Eagles: The only scenario where Zach Ertz garners significant trade value

As the weeks go on, Eagles fans are still wondering when a possible Zach Ertz trade will happen.

Now that we’re past June 1, cutting or trading Ertz will earn the Eagles an extra $8.5 million in cap space. According to the NFLPA Public Salary Cap report, Philly has about $4.9 million in cap space to work with.

They just signed rookie JaCoby Stevens, who will carry a cap hit of $692,677, leaving just one rookie unsigned at this point, second round pick Landon Dickerson. Thanks to the league having salary structures for rookies, we have an idea of what Dickerson’s contract will look like. His cap hit should come out to about $1.5 million.

So once each rookie is signed, the team will have approximately $2.5 million in cap space to work with, assuming the NFLPA’s report hasn’t adjusted the Eagles cap hit after the Stevens signing yet.

They don’t technically need to shed Ertz’s cap before the season, which was the general consensus around the league for the past few months. If that were the case, the Eagles would have no leverage whatsoever. Now that it’s pretty clear they’ll be fine without dealing Ertz and his contract, they can play a little hard ball with potential trade partners.

But with the recent signing of veteran tight end Richard Rodgers, the could entail a Zach Ertz departure is on the horizon. Even if some Eagles players are confident that Ertz will return to the team.

Howie Roseman has stated time and time again this offseason that he won’t deal Ertz just because he wants out. Roseman wants some significant value for his former All-Pro tight end. You can’t really blame him for that.

The general idea around the Ertz-Eagles dilemma is that if the team continues to hold out on trading him, the value he’ll bring in return will continue to dwindle. But I actually don’t see it that way.
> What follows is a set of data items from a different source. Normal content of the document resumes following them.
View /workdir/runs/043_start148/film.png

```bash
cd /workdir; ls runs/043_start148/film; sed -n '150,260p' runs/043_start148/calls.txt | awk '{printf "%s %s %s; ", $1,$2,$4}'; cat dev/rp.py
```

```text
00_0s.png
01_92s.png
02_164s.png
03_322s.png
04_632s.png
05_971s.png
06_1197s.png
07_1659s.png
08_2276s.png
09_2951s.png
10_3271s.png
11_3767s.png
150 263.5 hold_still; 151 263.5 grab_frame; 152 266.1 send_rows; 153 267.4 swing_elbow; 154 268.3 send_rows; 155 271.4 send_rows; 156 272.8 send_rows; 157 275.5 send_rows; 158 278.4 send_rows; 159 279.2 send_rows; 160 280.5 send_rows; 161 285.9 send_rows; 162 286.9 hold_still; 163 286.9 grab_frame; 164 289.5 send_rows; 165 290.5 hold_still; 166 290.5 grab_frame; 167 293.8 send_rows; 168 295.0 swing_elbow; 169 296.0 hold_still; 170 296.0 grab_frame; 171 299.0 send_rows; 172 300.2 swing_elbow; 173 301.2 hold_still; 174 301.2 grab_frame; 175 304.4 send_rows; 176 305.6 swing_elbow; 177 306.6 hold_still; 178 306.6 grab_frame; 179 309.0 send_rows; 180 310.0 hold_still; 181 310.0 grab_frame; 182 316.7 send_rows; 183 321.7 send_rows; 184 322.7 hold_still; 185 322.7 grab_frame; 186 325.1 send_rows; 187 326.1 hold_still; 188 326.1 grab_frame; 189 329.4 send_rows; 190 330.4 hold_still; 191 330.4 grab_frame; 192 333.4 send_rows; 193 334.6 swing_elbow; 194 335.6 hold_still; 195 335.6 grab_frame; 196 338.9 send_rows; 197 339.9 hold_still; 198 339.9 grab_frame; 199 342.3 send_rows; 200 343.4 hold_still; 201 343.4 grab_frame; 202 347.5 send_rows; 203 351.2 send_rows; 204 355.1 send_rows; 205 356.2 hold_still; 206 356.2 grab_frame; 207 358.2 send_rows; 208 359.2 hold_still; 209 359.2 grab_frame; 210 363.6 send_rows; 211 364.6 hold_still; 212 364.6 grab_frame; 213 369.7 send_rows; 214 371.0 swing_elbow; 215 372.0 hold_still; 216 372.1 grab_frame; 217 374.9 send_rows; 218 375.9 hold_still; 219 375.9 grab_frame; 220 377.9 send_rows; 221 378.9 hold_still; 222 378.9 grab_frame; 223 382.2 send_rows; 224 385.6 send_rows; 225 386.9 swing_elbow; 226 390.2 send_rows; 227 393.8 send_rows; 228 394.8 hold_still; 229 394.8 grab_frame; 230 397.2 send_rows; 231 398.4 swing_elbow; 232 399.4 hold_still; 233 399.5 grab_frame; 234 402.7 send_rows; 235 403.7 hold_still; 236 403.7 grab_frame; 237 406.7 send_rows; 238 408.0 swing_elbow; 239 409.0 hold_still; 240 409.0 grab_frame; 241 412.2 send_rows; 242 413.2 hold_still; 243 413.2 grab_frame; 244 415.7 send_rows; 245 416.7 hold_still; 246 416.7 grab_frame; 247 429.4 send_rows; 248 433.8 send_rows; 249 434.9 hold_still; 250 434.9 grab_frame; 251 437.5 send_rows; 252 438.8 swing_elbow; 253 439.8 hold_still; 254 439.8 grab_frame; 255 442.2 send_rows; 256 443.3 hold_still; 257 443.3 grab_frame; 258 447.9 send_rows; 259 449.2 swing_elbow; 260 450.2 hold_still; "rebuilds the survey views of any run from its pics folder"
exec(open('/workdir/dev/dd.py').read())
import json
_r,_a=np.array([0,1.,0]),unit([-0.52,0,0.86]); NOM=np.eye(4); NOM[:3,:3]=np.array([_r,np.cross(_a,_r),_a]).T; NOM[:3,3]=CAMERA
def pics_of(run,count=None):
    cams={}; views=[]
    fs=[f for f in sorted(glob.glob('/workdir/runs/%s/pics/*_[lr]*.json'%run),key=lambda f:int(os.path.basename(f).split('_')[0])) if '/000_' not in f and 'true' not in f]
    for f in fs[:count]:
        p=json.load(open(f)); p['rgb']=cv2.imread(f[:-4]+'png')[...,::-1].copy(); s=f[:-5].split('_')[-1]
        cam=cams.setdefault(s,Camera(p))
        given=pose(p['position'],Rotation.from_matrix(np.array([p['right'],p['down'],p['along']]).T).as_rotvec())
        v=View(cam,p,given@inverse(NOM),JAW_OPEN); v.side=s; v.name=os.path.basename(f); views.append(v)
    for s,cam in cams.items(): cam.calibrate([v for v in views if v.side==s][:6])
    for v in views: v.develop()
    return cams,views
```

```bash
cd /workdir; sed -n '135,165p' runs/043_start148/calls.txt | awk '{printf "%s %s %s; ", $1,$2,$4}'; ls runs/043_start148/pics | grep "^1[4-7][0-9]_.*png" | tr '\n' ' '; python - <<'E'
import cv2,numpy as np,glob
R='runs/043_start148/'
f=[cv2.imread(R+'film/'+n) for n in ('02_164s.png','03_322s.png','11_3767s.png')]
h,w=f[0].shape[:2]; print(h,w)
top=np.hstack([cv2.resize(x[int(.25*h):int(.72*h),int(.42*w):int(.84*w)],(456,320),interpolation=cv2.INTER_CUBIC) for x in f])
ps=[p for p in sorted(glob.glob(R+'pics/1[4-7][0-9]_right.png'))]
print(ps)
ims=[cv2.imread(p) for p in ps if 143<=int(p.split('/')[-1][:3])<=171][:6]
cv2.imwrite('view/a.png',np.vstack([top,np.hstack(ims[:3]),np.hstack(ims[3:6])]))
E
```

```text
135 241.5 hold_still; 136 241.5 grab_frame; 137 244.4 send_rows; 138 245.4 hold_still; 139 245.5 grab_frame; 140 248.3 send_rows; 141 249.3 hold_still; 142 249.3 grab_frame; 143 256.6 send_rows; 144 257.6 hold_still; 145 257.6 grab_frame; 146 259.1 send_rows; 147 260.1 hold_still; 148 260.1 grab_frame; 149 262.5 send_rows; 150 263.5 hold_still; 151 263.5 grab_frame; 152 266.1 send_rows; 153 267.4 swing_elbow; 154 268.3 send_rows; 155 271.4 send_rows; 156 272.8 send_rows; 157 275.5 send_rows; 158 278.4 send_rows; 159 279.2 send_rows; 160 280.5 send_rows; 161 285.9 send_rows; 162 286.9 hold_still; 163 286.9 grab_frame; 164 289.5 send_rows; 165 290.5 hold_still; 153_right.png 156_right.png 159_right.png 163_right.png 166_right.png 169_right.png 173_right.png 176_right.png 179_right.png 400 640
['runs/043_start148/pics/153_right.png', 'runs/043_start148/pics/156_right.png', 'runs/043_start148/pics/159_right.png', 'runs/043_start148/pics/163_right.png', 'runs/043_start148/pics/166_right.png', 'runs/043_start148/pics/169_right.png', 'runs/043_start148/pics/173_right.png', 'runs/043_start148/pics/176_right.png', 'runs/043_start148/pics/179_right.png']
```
There’s only one scenario where Ertz garners solid value on the trade market, and that’s if a team’s starting tight end goes down with a significant injury during offseason workouts or training camp.

Now obviously we shouldn’t be hoping that happens just so we get something higher than a fifth round pick in return for Ertz, it’s just the reality of the situation.

As Eagles fans, we’ve seen this type of stuff happen in the past. Take the Sam Bradford trade in 2016 as an example. If Vikings quarterback Teddy Bridgewater didn’t go down with a season ending injury prior to the season, there’s no way Bradford would’ve garnered a first round pick in a trade.

The Eagles got pretty lucky in that situation, but why should they treat this Ertz situation any differently? Regardless of how slim the chances are of a starting tight end going down with an injury prior to Week 1, what do the Eagles have to lose by waiting? They have enough cap space to enter the season without cutting or trading Ertz and they won’t get anything better than a sixth round pick if they trade him right now.

Maybe Howie could work some magic and get a fourth or third round pick, but that would be highway robbery and whichever team puckers up for that deal should be mocked.

Say that doesn’t happen and the Ertz trade market is still dry, then what?

Well, Ertz can forego some of his salary for each practice he misses and continue to hold out, but that’s on him at that point. He’s under contract with the team, the team isn’t obligated to give him a pay raise or get rid of him while he’s under contract. Especially after coming off his worst statistical season as a pro.

I love Ertz just as much as the next guy. But you signed a contract and you played like shit last season. You can’t just demand a trade when your value is at an all-time low and expect the team to give in. The NFL is a business and the Eagles organization understands that.

I’ve said numerous times throughout the offseason that an Ertz trade will happen any day now, but at this point, the Eagles should just wait until they get a good offer. They don’t need to shed his cap space and there’s always a chance that a team will send more value than expected if they deem it necessary.